Going deep: DMARC at the sub-sub-domain level?


Here's a new and unique question that I was just asked: What about DMARC at the sub-subdomain level, multiple levels deep?

If I have a DMARC record for my subdomain e.spamresource.com, and then I set up a subdomain one level deeper, maybe transactional.e.spamresource.com, and THAT subdomain doesn't have a DMARC record, won't it inherit the DMARC record from e.spamresource.com? Doesn't DMARC always "trickle down" at every level? Nope! Read on to understand why.

Most DMARC checkers aren't going to find (and shouldn't find) a DMARC policy for transactional.e.spamresource.com by checking one level up in DNS, by looking for the DMARC policy for e.spamresource.com. (You'll probably find one or more DMARC checkers that WILL find a DMARC policy that way -- but they're doing it wrong; either taking shortcuts with the DNS tree logic for how DMARC policy should apply, or they're doing it wrong.)

Back to the actual question -- where should spam filterers and mailbox providers be looking for the DMARC policy to apply to a sub-sub-domain, like transactional.e.spamresource.com?

Let's get nerdy and turn to the specification for guidance. That would be RFC 7489, section 6.6.3. It's pretty clear, I think, but allow me to translate it into my own words:
  1. Receivers have to check for a DMARC record for the RFC5322.From domain. The visible from domain. The exact domain or subdomain used in the visible from address.
  2. If you find garbage, ignore it and move on. If it's not clearly a DMARC record, skip it.
  3. If nothing was found, check at the organizational level of the domain instead. This means, in my case, that we should check for a DMARC record for "spamresource.com" -- at the topmost level for this domain.
  4. If you find garbage at this level, ignore it and move on. If it's not clearly a DMARC record, skip it.
  5. If you got this far and found no DMARC record at the organizational level of the domain, don't apply DMARC policy to this message as there is no DMARC policy for this domain.
In other words: there's no "walk up a single subdomain level" step in the hierarchy of DMARC domain/subdomain checks. You can implement specific DMARC records at the subdomain (or even sub-subdomain) level, you can implement specific DMARC records at the organizational domain level, and you can even do both. But the only thing that "trickles down" is going to come from the topmost level. Subdomains don't trickle.

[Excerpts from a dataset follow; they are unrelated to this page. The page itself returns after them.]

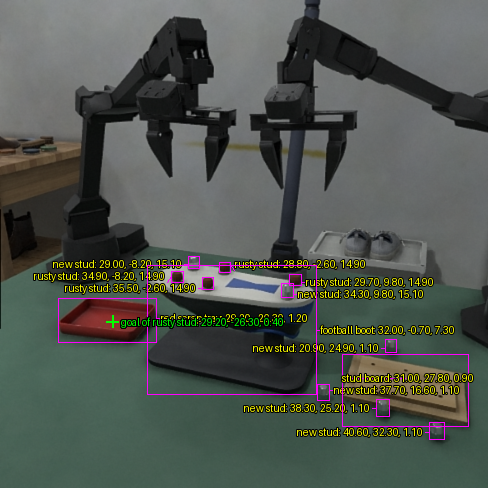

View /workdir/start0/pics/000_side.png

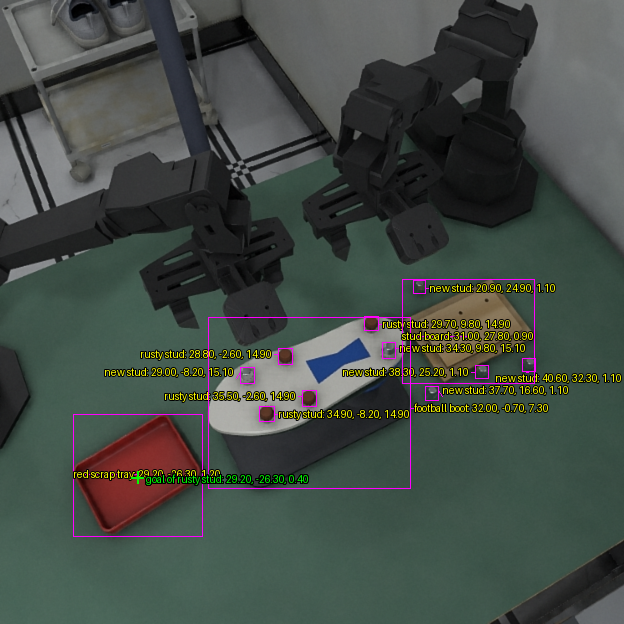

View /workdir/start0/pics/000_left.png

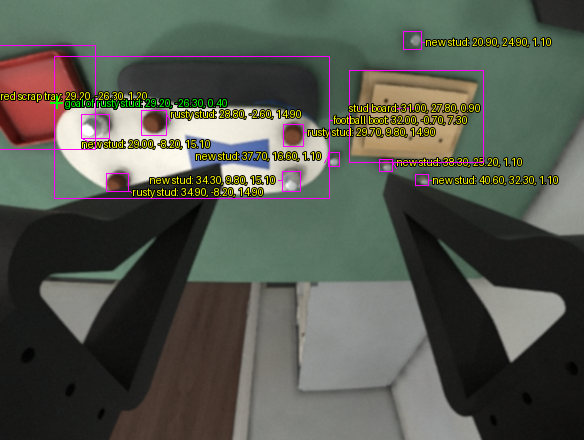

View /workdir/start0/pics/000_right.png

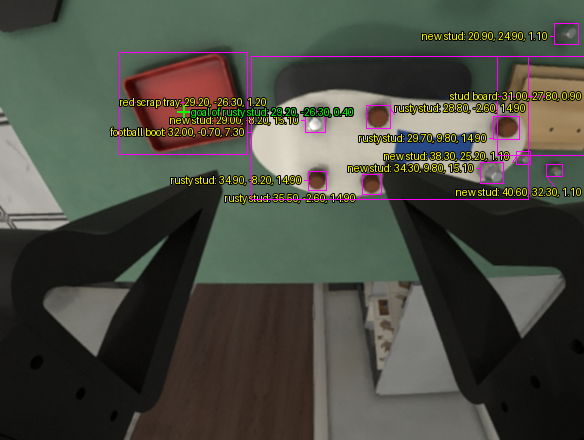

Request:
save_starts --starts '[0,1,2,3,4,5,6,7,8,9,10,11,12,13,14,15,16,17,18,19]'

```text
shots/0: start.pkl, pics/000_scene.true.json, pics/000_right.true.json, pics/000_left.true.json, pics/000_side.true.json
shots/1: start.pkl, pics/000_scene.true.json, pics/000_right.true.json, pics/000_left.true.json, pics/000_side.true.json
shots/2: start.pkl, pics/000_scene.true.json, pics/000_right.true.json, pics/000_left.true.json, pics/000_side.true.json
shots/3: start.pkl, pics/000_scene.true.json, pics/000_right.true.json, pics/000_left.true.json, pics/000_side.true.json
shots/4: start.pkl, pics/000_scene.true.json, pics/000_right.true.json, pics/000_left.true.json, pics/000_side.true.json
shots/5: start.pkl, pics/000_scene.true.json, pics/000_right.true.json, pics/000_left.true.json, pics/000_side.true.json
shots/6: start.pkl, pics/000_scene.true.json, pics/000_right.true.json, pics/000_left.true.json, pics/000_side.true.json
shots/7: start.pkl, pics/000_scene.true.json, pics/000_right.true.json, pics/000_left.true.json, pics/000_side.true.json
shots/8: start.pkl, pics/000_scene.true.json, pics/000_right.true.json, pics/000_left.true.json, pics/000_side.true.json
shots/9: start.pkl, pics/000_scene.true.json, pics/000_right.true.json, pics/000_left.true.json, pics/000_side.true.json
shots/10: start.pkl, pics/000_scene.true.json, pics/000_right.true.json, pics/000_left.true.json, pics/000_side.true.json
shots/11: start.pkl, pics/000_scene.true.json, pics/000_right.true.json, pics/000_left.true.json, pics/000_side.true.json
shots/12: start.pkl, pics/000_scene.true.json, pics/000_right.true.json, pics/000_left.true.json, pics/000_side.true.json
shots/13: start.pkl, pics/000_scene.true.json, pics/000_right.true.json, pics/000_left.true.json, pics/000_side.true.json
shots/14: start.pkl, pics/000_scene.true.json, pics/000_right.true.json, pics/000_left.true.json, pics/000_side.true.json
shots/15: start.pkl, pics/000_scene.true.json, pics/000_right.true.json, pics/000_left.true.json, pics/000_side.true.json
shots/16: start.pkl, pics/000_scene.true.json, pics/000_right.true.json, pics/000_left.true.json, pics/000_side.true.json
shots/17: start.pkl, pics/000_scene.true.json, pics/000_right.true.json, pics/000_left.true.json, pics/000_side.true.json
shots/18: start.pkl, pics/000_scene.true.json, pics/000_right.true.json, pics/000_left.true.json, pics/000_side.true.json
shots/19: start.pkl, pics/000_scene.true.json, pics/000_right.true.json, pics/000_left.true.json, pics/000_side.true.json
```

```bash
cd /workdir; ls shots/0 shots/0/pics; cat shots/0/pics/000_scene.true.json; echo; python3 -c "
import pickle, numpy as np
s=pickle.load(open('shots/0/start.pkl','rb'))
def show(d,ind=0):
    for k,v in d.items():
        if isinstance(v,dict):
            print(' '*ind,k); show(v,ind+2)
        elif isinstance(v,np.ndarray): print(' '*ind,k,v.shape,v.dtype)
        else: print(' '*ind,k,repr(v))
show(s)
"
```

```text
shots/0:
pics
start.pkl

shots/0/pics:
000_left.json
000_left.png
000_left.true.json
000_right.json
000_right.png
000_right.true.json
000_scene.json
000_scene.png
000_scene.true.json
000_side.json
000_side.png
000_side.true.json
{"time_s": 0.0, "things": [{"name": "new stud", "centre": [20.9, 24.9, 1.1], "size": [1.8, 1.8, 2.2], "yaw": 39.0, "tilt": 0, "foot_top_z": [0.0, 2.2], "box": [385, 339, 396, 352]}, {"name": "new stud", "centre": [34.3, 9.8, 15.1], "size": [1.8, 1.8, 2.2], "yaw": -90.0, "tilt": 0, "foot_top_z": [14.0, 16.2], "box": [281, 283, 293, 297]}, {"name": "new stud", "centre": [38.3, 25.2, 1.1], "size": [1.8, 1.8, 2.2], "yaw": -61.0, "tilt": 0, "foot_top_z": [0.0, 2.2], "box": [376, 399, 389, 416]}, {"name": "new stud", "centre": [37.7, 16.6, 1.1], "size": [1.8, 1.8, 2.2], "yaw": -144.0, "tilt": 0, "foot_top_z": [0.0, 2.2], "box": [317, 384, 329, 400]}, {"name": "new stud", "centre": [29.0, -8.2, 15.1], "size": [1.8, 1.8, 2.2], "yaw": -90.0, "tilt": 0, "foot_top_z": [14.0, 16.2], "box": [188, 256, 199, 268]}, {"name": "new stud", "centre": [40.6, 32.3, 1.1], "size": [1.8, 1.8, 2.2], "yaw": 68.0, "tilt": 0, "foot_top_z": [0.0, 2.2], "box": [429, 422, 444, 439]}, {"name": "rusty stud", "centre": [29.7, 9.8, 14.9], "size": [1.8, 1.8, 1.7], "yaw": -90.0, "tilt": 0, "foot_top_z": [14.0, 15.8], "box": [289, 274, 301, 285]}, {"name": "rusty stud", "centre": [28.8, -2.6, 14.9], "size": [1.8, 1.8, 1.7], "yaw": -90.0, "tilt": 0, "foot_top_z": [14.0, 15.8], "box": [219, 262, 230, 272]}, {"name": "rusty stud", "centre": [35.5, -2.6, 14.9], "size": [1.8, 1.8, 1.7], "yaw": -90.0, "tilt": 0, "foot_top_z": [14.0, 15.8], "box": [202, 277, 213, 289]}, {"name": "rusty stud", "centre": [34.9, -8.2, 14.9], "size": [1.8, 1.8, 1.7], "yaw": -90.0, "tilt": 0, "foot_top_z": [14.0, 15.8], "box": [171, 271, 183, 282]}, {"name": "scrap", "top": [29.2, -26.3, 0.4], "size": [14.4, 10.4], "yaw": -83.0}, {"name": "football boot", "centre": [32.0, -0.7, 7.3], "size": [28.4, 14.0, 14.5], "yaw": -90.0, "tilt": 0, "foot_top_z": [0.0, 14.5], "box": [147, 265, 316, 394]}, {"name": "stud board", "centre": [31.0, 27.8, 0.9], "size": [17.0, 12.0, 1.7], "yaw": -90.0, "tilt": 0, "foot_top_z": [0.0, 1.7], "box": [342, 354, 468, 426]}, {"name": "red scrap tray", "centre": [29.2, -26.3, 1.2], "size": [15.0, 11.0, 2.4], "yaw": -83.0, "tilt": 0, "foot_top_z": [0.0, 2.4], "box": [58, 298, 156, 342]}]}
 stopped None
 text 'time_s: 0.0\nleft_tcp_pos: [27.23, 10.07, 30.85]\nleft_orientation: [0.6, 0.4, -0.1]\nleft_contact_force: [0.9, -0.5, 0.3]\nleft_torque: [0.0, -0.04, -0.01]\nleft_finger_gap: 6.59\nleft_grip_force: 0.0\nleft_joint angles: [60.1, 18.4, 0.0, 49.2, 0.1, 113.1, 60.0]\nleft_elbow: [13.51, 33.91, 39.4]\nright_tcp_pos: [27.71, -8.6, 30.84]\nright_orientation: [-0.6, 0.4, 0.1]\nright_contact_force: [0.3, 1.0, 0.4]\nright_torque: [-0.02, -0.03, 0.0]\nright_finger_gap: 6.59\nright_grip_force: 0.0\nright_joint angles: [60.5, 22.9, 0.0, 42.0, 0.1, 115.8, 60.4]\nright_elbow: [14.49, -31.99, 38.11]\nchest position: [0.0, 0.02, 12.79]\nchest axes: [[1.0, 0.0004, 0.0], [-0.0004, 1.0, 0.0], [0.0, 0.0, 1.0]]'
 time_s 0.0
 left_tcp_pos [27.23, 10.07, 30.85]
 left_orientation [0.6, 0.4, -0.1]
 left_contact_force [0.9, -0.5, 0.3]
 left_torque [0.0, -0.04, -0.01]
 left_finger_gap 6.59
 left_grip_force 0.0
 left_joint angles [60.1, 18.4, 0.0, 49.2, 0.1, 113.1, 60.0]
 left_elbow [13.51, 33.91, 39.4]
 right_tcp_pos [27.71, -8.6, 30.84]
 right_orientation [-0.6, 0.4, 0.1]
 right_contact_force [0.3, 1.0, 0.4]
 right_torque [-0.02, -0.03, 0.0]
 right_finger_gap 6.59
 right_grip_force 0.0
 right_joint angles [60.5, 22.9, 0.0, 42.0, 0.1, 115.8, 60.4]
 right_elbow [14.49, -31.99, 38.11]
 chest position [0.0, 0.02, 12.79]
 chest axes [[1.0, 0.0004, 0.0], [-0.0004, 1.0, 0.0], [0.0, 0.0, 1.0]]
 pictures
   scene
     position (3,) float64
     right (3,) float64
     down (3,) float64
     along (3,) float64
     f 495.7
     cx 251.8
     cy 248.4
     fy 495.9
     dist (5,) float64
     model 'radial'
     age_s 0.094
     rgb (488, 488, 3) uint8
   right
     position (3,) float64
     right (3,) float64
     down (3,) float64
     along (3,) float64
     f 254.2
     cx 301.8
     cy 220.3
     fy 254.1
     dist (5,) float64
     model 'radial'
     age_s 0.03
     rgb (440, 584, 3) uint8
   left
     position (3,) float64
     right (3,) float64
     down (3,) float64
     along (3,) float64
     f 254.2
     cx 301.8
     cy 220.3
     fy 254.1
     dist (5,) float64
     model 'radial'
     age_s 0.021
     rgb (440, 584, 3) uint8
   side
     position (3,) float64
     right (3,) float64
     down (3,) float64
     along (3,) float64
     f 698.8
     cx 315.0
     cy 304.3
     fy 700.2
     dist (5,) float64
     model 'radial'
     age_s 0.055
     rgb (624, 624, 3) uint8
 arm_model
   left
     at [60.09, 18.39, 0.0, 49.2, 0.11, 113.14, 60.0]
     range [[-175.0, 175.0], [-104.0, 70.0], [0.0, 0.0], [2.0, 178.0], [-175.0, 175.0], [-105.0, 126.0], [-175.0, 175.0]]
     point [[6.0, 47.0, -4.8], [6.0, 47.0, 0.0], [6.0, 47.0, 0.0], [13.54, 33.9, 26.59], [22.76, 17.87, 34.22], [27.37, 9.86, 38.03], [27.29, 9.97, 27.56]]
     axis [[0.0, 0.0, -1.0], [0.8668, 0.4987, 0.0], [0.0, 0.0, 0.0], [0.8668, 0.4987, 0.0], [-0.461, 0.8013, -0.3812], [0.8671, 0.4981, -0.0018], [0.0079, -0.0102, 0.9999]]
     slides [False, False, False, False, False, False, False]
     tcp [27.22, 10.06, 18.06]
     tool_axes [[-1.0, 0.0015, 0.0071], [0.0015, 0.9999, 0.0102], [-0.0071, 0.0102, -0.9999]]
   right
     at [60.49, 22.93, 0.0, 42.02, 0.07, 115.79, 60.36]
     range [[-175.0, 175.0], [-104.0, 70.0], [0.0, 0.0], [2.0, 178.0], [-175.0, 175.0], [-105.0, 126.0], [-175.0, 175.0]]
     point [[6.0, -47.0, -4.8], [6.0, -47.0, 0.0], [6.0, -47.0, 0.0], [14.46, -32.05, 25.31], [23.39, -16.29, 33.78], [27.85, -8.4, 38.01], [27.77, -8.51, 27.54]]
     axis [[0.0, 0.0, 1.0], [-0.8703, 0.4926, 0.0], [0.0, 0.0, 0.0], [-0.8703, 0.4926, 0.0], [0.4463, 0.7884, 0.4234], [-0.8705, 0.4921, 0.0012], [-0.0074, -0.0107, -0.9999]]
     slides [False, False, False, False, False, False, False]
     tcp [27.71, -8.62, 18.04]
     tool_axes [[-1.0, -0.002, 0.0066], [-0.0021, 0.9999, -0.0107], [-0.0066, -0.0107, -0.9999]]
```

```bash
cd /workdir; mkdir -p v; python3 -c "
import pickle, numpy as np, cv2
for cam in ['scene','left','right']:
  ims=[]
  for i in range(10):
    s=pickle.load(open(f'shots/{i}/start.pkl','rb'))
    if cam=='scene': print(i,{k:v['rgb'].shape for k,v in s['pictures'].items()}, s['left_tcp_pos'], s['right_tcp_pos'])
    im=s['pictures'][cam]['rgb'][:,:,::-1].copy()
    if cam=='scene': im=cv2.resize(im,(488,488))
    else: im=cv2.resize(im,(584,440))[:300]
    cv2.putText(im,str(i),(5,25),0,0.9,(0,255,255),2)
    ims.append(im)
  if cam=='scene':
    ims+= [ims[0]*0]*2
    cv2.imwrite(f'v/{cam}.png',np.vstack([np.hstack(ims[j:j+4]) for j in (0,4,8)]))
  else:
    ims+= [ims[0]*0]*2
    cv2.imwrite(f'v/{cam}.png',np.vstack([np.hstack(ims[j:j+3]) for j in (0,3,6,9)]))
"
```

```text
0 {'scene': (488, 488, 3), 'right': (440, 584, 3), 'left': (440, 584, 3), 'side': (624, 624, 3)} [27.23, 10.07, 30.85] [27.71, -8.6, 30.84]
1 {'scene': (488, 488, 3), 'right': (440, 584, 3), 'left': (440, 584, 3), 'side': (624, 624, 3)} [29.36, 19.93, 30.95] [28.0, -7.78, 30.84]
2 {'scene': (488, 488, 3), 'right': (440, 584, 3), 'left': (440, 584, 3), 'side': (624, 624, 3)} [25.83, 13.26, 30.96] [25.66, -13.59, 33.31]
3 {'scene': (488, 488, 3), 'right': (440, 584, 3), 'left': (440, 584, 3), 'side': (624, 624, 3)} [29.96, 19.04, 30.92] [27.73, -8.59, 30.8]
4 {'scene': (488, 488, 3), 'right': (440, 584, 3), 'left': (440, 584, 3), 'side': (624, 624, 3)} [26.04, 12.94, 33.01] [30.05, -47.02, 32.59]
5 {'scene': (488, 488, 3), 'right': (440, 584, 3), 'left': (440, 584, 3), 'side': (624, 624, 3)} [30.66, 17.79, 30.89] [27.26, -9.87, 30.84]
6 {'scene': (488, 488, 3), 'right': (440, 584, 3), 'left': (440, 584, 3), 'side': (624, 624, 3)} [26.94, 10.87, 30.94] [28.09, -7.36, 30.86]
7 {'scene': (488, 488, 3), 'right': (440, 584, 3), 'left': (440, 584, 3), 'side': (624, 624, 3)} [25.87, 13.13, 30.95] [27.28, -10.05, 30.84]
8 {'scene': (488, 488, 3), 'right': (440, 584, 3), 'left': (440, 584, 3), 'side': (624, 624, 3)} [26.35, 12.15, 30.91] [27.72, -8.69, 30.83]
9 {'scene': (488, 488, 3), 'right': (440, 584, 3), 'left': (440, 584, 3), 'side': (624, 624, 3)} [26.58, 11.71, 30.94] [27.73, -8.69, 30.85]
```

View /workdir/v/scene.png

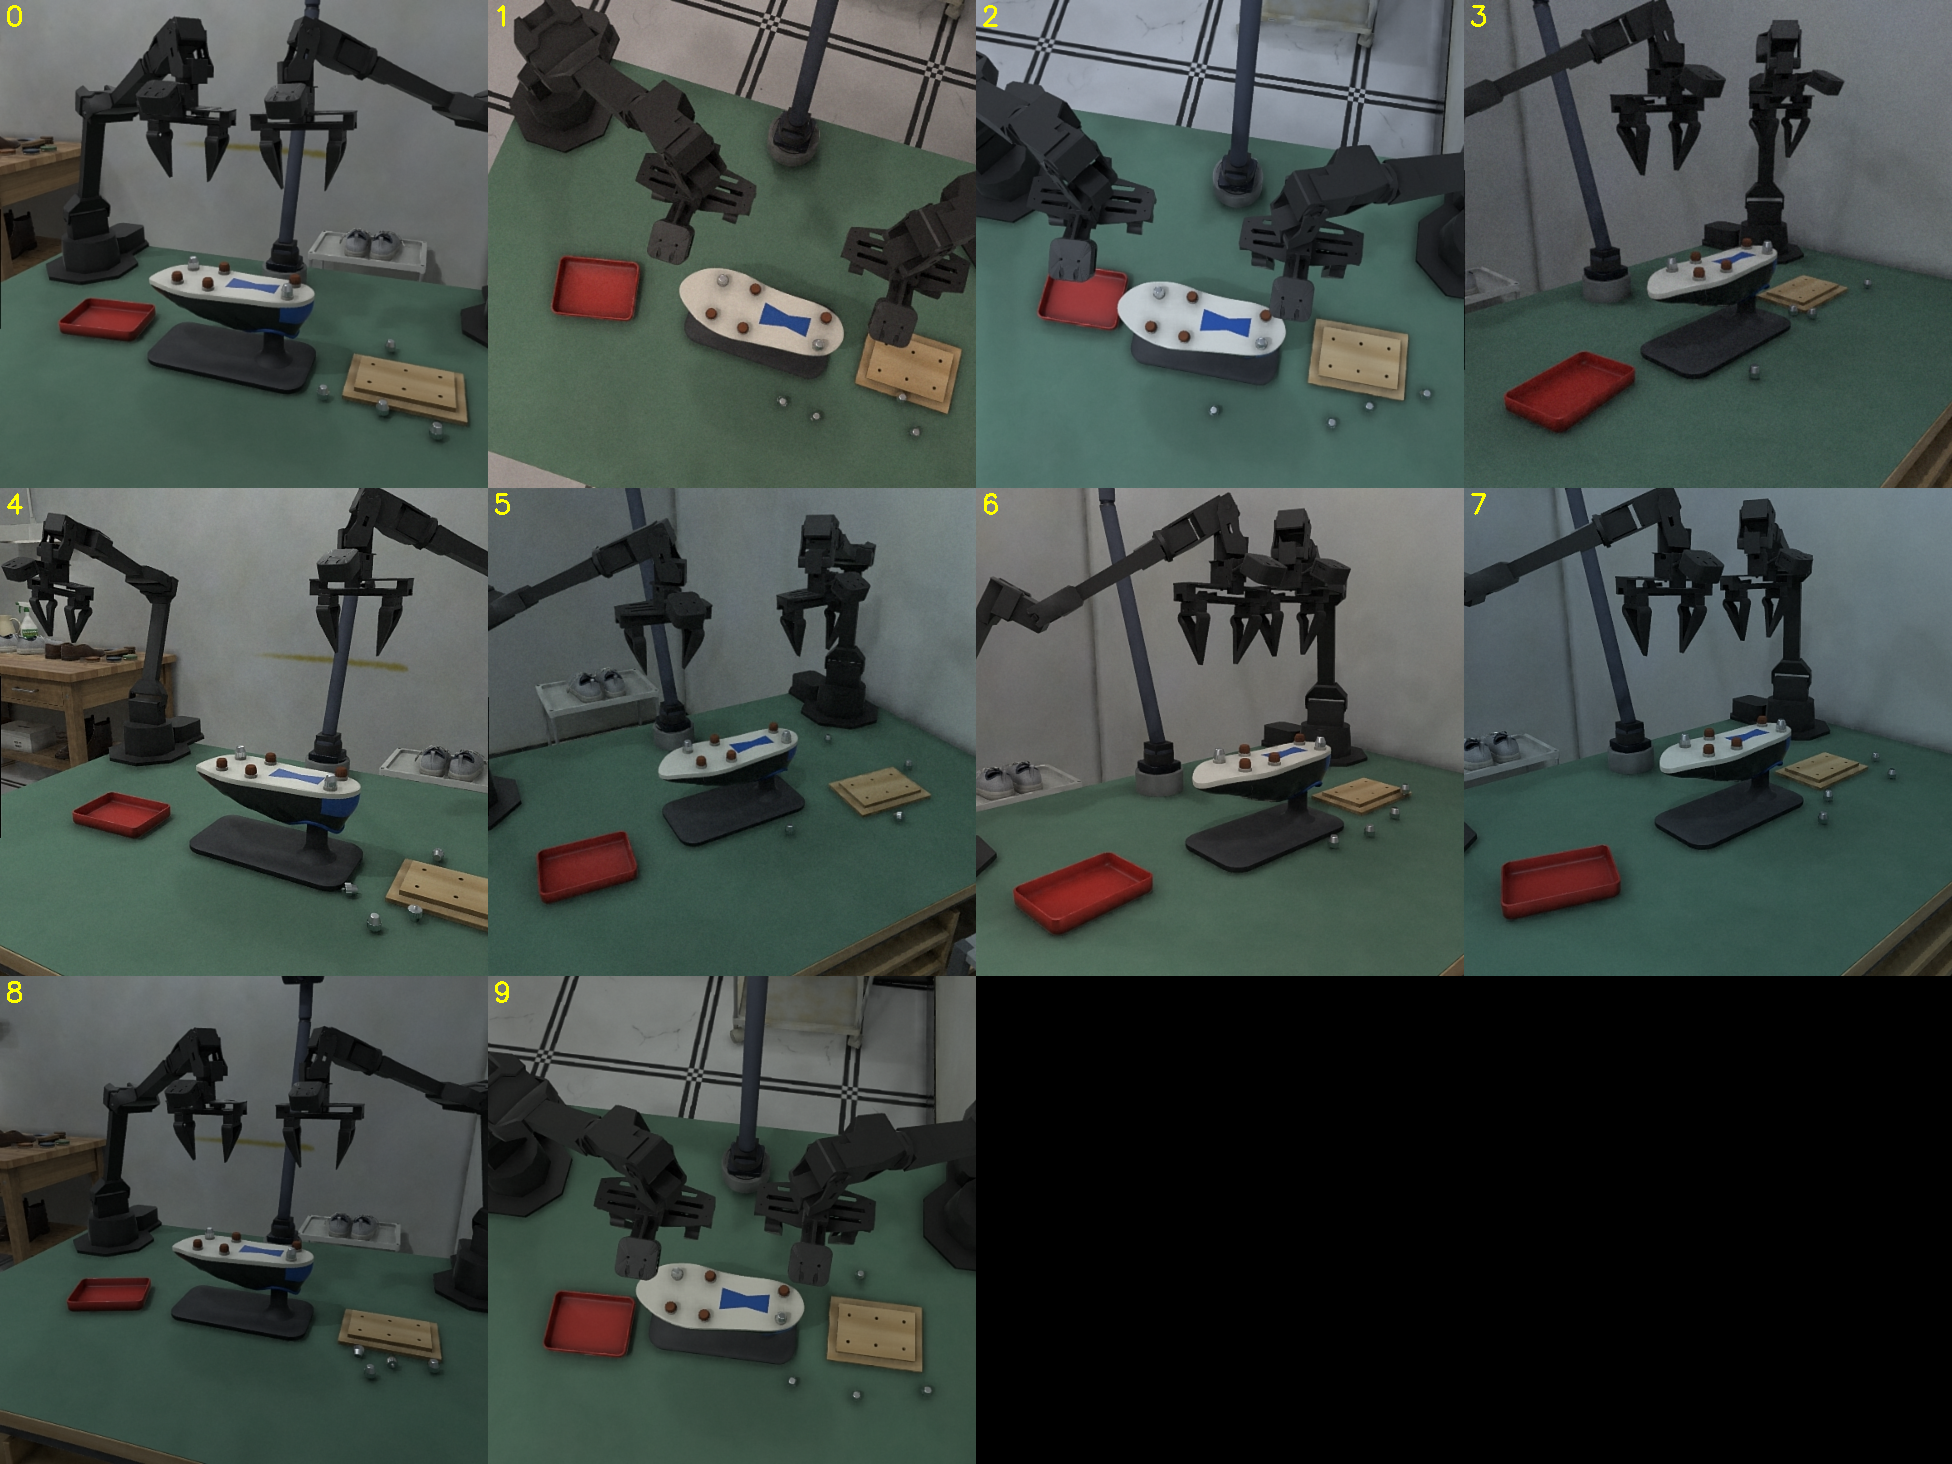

TL;DR? DMARC policy and settings trickle down only from the topmost level (organizational domain level in DNS); the spec says it is perfectly fine to publish a DMARC record for a subdomain; but that record would not itself result in its policy "trickling down" to any subdomains below it in the domain hierarchy.

I don't really want to turn this into a discussion around what DMARC policy you should be setting, but I can see a scenario where you'd be able to specify varying DMARC policies at different levels, via all of these legitimate mechanisms, all at once:
  1. Publish a specific p= DMARC policy at the top (organizational domain) level.
  2. Publish a different DMARC policy for subdomains via the sp= tag in that same top level DMARC record. Consider this your default DMARC policy for all subdomains.
  3. Publish a specific p= DMARC policy at a subdomain level, for any subdomains that needs a different policy than the default. As an example, perhaps you prefer a DMARC policy of "quarantine" for all subdomains, but you've got a now-dead subdomain that you consider retired. You might directly publish a DMARC record at the subdomain level, with a policy of reject. This policy would not apply to any other subdomain, and would not "trickle down" in any way.
Juggling subdomains (or sub-subdomains) for different types of email streams, different services, different providers, can be a logistical challenge. Lots of different settings to keep straight, but at least it's easy to map out where the DMARC policy is pulled from in the domain/subdomain hierarchy.